В 1895 г. Вильгельм Хагелин занимает должность главного управляющего в Баку. Рут служит у Хагелинов с 1895 по 1902 г., переезжая из Баку в Петербург и обратно. Благодаря оживленной переписке Рут с матерью и сестрой (они живут в усадьбе Норрбю в окрестностях шведского города Йончёпинга) мы можем проследить за судьбой Рут – сначала незамужней девушки, а с 1902 г. новобрачной и матери довольно большого бакинского семейства.
«Баку, 1 октября 1895 года.
Дражайшая сестра!
Тебе не стоит за меня беспокоиться, потому что я устроена замечательно, живу в замечательной комнате среди замечательных людей в замечательной жаре, которая, впрочем, иногда даже слишком замечательна. Лифчиком я еще не обзавелась. Хожу сегодня в муслиновом лифе, так как все мои сорочки в стирке. Кругом такая пыль, что любая одежда быстро грязнится. Скоро шесть часов, тогда мы будем ужинать.
Ах да, ты же не имела от меня вестей с самого Рождества! У нас теперь в гостях важная персона, Эмануэль Нобель. Живет он у доктора Сигреуса, но обедает и ужинает с нами. Он очень славный и веселый, любит поговорить и недурен собой. Как приехал, шастает по всей округе с 9 утра до 9 вечера да еще таскает за собой бедного Вильгельма. Сегодня они в Балаханах, хотя погода малоподходящая, дует сильный ветер и полтора дня шли дожди, так что дороги совсем развезло. После обеда ездила в город за продуктами, только меня крепко надули, тут у них не разберешь, какое мясо или рыба хорошее, а какое плохое, задешево тебе продают или задорого… ну да ладно, главное, купила все, что было нужно, а заплатила около 9 рублей, то есть 18 крон. Вообще-то покупками должна заниматься кухарка, но она меня просто умолила поехать, ее саму здесь плохо понимают. […] С приезда Эмануэля в клубе было два представления. На первом исполнялись шведские пьесы „Дураки“ и „Сигара“. В „Дураках“ я играю барышню, а Тюра – Ингу. […] В воскресенье давали русский спектакль, потом устроили пение и, под конец, танцы».
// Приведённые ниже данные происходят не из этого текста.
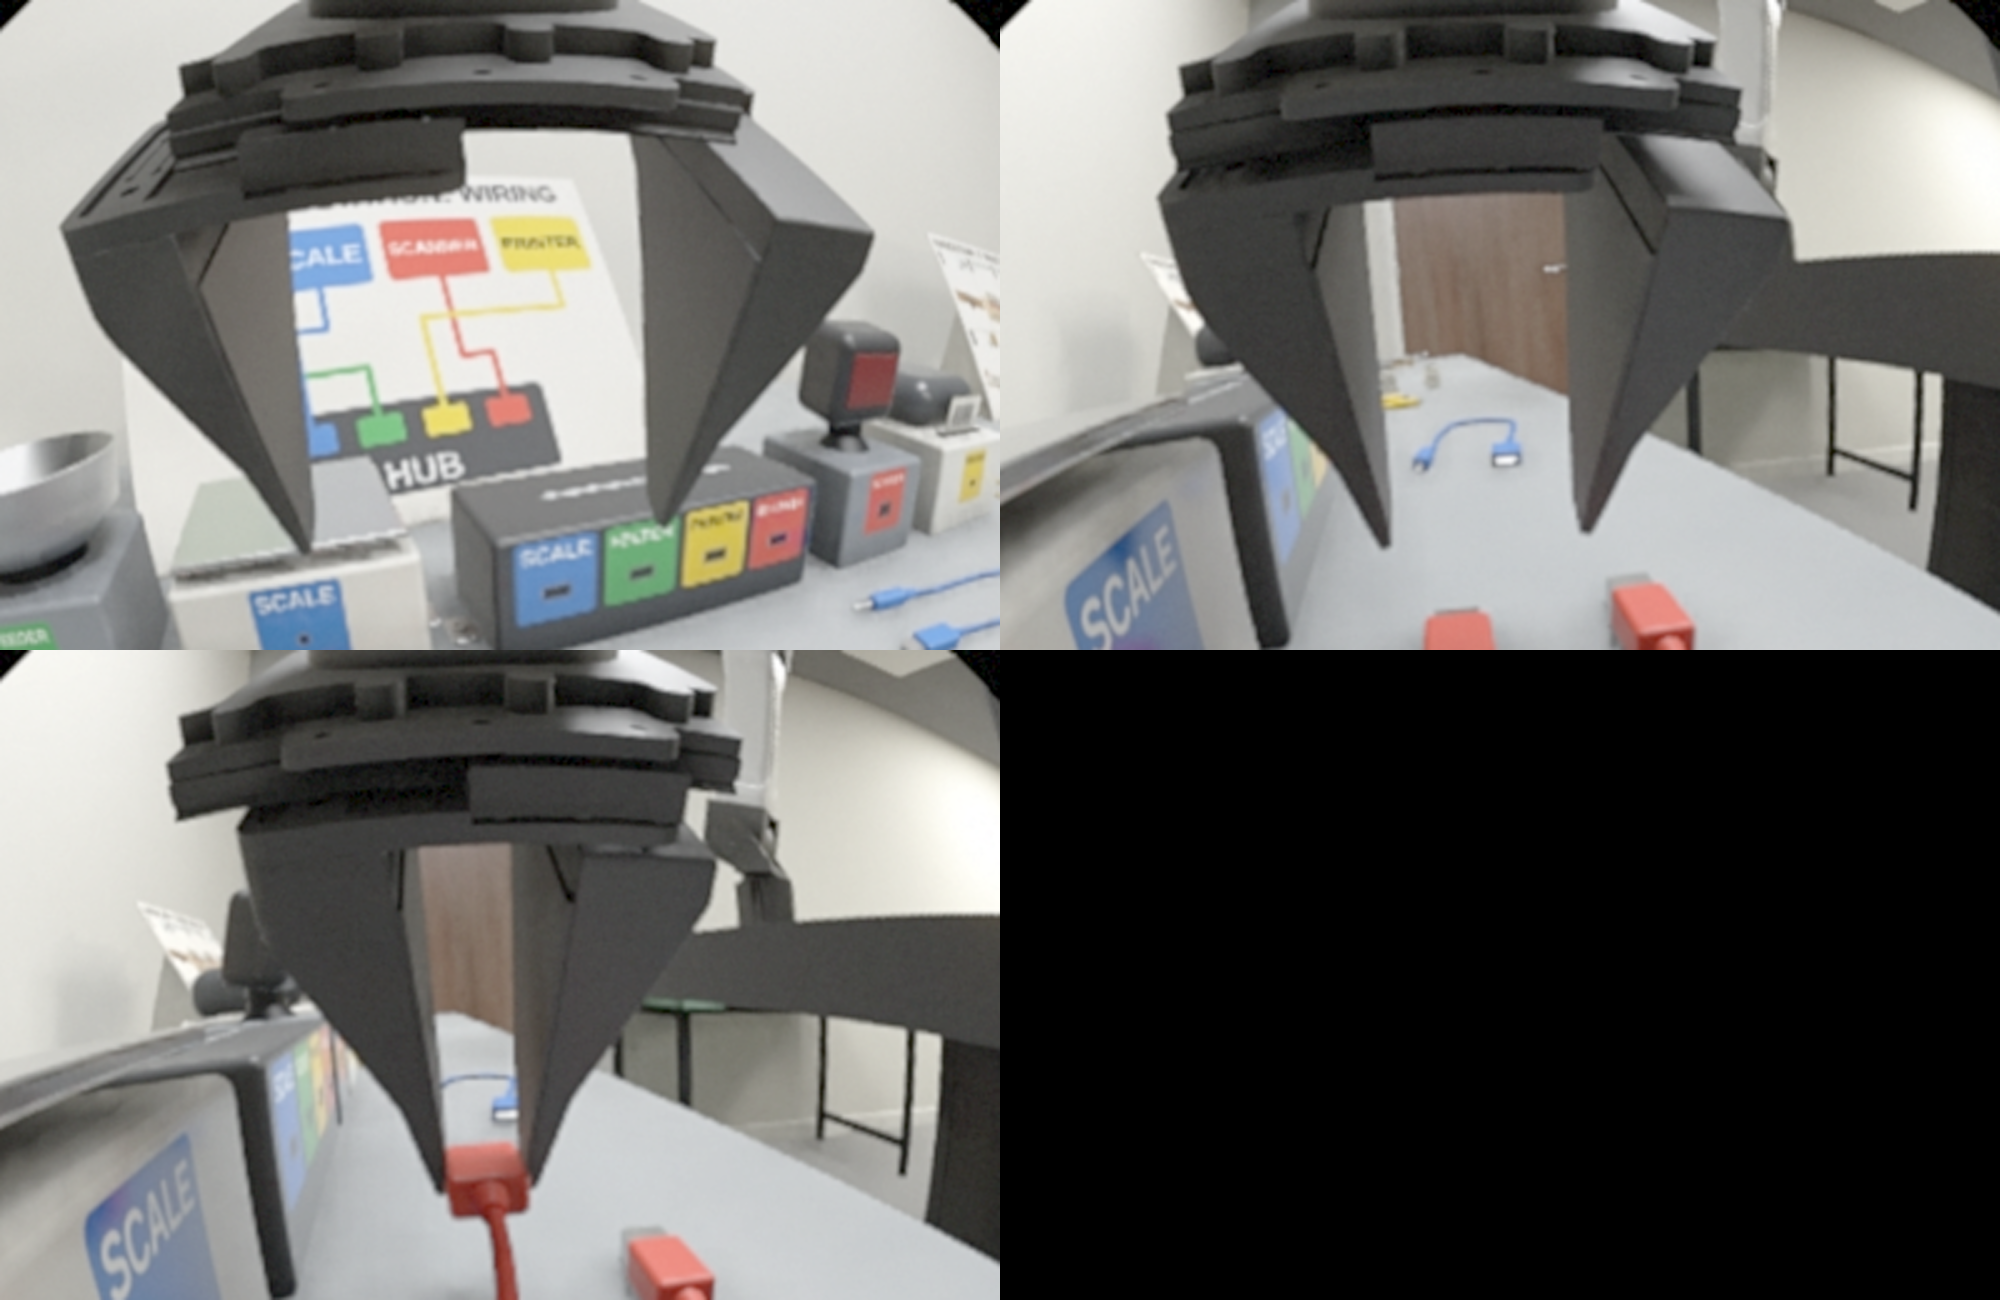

Молодая финка Тюра Хейкель служила гувернанткой в одной семье. Хозяйка ее оказалась скверного нрава и всячески донимала Тюру. Тогда художественно одаренную девушку взяла к себе Хильда Хагелин, и Тюра отрабатывала пансион тем, что расписывала и всячески украшала их дом.
«На днях мы с Тюрой совершили поступок, который ужаснул наших хозяек и заставил их усомниться в здравии нашего ума. Мы побились об заклад с господином Бэрнъельмом, что как-нибудь воскресным утром прокатимся на ослах от Виллы Петролеа до нобелевской конторы в центре города. Мы выехали из поселка в 7.30, а уже в 8.30 прибыли на место, но если б ты знала, как мы хохотали этот час, ты бы удивилась, что мы добрались туда в целости и сохранности. А потом мы остались в городе до вечера и развлекались напропалую. Мы воспользовались тем, что у Вильгельма была встреча с Эмануэлем Нобелем, потому что он бы такого не позволил, а Хильда разрешила. Вечером нам таки попало от Вильгельма за эту выходку, но и он не сумел скрыть улыбки».
В апреле 1896 г. Рут сообщает матери: «Тюра сейчас тоже пишет домой. Мы с ней потихоньку удрали из клуба, где устроили кофепитие в честь фру и фрекен Нобель [Эдлы и Анны. –
Чуть погодя Рут рассказывает: «Нобели устроили для всех чудесную поездку в Сураханы – смотреть храм огнепоклонников, где молились вечным огням последователи Зороастра, и огни там горят до сих пор, хотя святилище стоит пустое и заброшенное. Раньше огонь горел в каждой келье и еще во дворе и на башне крематория, а теперь остался только по четырем углам большой башни, но и от них заливало светом весь двор, и храм был виден в ночной степи издалека. Выехали мы в девять вечера на специальном поезде. Было изумительно красиво и торжественно. Мы с Тюрой готовы были спрятаться в келье и, когда все уедут, поклоняться вечному огню, как зороастрийцы. […] Теперь пора ложиться спать, иначе В. устроит мне завтра взбучку. Он очень славный, только делается несносным, когда лезет в мои дела».
Письмо от 21 апреля или 3 мая 1896 г.: «Всю неделю у нас стояла прекрасная погода, но сегодня, по случаю воскресенья, пошел дождь. Это особенно досадно, потому что именно сегодня была закладка церкви для здешних немцев и шведов». На церемонии присутствовали Эмануэль Нобель и Вильгельм Хагелин.